O n.º 49, sob a epígrafe “União da Igreja celeste com a Igreja peregrina(capítulo VIIíndole escatológica da Igreja peregrina e sua união com a Igreja celeste), ensina:  
Enquanto o Senhor não vier na Sua majestade (…) e (…) tudo Lhe for submetido, dos Seus discípulos uns peregrinam sobre a terra, outros, passada esta vida, são purificados, outros são glorificados e contemplam ‘claramente Deus trino e uno, como Ele é’; todos, porém, comungamos (…) no mesmo amor de Deus e do próximo, e todos entoamos ao nosso Deus o mesmo hino de louvor. (…) E não se interrompe a união dos que ainda caminham sobre a terra com os irmãos que adormeceram na paz de Cristo, mas, segundo a constante fé da Igreja, é reforçada pela comunicação dos bens espirituais.”. 
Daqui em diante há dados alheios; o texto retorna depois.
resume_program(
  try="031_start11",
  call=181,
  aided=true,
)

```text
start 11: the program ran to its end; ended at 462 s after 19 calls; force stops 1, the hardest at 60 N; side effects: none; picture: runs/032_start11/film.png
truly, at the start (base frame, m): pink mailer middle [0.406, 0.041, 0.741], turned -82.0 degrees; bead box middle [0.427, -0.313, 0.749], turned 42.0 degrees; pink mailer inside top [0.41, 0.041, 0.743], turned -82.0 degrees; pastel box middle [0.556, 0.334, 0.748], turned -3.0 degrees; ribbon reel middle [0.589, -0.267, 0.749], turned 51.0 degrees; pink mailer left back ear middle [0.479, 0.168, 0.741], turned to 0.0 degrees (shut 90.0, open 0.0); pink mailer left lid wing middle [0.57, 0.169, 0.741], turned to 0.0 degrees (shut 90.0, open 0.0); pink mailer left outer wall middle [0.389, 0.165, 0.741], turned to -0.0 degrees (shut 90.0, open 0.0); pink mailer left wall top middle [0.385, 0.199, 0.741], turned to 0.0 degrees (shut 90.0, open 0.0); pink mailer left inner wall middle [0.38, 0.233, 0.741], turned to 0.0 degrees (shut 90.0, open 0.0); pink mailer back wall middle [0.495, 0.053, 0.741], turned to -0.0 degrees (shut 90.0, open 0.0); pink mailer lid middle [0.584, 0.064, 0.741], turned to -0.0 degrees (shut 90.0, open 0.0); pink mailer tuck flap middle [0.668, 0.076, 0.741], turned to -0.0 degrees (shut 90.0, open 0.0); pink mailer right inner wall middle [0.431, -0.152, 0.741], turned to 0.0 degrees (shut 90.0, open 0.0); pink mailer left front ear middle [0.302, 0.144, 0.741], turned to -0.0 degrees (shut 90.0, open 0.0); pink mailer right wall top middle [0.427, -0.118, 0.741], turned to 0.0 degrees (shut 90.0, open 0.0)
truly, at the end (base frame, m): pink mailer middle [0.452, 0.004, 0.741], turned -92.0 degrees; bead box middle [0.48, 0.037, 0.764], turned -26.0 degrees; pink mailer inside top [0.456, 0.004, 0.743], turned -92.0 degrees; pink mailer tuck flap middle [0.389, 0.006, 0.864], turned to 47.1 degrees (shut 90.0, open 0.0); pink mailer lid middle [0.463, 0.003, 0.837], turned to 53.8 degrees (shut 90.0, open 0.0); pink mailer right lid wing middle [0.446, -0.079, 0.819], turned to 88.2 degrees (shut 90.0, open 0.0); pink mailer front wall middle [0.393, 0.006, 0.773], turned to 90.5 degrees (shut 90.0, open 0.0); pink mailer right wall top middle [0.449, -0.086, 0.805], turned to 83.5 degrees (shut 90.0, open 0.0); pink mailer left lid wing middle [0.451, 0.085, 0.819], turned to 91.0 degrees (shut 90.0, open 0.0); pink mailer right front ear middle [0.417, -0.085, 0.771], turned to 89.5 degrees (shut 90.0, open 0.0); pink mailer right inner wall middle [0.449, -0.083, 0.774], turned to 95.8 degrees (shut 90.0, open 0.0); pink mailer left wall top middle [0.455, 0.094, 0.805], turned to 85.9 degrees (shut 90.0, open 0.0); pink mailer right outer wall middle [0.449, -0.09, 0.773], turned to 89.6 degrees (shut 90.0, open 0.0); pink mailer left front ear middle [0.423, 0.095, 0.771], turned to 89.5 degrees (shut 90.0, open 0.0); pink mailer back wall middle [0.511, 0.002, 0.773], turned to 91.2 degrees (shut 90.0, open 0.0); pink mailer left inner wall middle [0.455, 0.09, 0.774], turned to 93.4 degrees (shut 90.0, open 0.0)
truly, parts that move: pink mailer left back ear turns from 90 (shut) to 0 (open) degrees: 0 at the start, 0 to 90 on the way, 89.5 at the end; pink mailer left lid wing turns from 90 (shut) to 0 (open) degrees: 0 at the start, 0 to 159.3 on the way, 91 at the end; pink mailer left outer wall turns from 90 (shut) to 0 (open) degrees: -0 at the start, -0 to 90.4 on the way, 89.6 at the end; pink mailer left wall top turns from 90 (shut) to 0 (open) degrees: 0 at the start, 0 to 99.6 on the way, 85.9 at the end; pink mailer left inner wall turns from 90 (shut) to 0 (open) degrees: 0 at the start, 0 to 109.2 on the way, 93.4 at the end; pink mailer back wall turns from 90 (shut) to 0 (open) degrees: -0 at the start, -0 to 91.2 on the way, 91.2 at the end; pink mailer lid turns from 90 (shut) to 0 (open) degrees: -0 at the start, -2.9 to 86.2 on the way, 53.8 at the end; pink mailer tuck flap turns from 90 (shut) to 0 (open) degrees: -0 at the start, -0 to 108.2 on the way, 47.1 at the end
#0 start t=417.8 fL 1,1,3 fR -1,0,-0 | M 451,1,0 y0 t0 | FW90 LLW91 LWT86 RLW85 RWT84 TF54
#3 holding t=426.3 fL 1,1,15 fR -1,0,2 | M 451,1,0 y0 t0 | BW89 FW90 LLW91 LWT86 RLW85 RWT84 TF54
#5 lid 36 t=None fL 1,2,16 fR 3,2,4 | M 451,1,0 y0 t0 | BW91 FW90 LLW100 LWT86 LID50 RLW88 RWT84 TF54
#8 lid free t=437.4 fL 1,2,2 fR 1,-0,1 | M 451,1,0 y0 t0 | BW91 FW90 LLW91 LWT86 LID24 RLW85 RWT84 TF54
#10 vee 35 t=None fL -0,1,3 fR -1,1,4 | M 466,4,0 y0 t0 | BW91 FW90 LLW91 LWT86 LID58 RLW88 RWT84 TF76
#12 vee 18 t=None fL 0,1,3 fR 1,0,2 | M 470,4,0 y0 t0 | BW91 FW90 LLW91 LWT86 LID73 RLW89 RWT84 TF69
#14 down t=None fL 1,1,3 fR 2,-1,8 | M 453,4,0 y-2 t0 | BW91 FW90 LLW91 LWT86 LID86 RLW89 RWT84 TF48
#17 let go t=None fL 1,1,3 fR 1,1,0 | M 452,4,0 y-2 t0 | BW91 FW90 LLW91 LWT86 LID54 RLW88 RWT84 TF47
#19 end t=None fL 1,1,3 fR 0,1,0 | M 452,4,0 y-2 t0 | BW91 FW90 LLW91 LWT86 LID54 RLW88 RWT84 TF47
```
E, finalmente, o n.º 68 estabelece a conexão entre Maria e a Igreja peregrina na esperança:
A Mãe de Jesus, assim como, glorificada já em corpo e alma, é imagem e início da Igreja que se há de consumar no século futuro, também, na terra, brilha como sinal de esperança segura e de consolação, para o Povo de Deus ainda peregrinante, até que chegue o dia do Senhor (cf 2 Pe 3,10).”.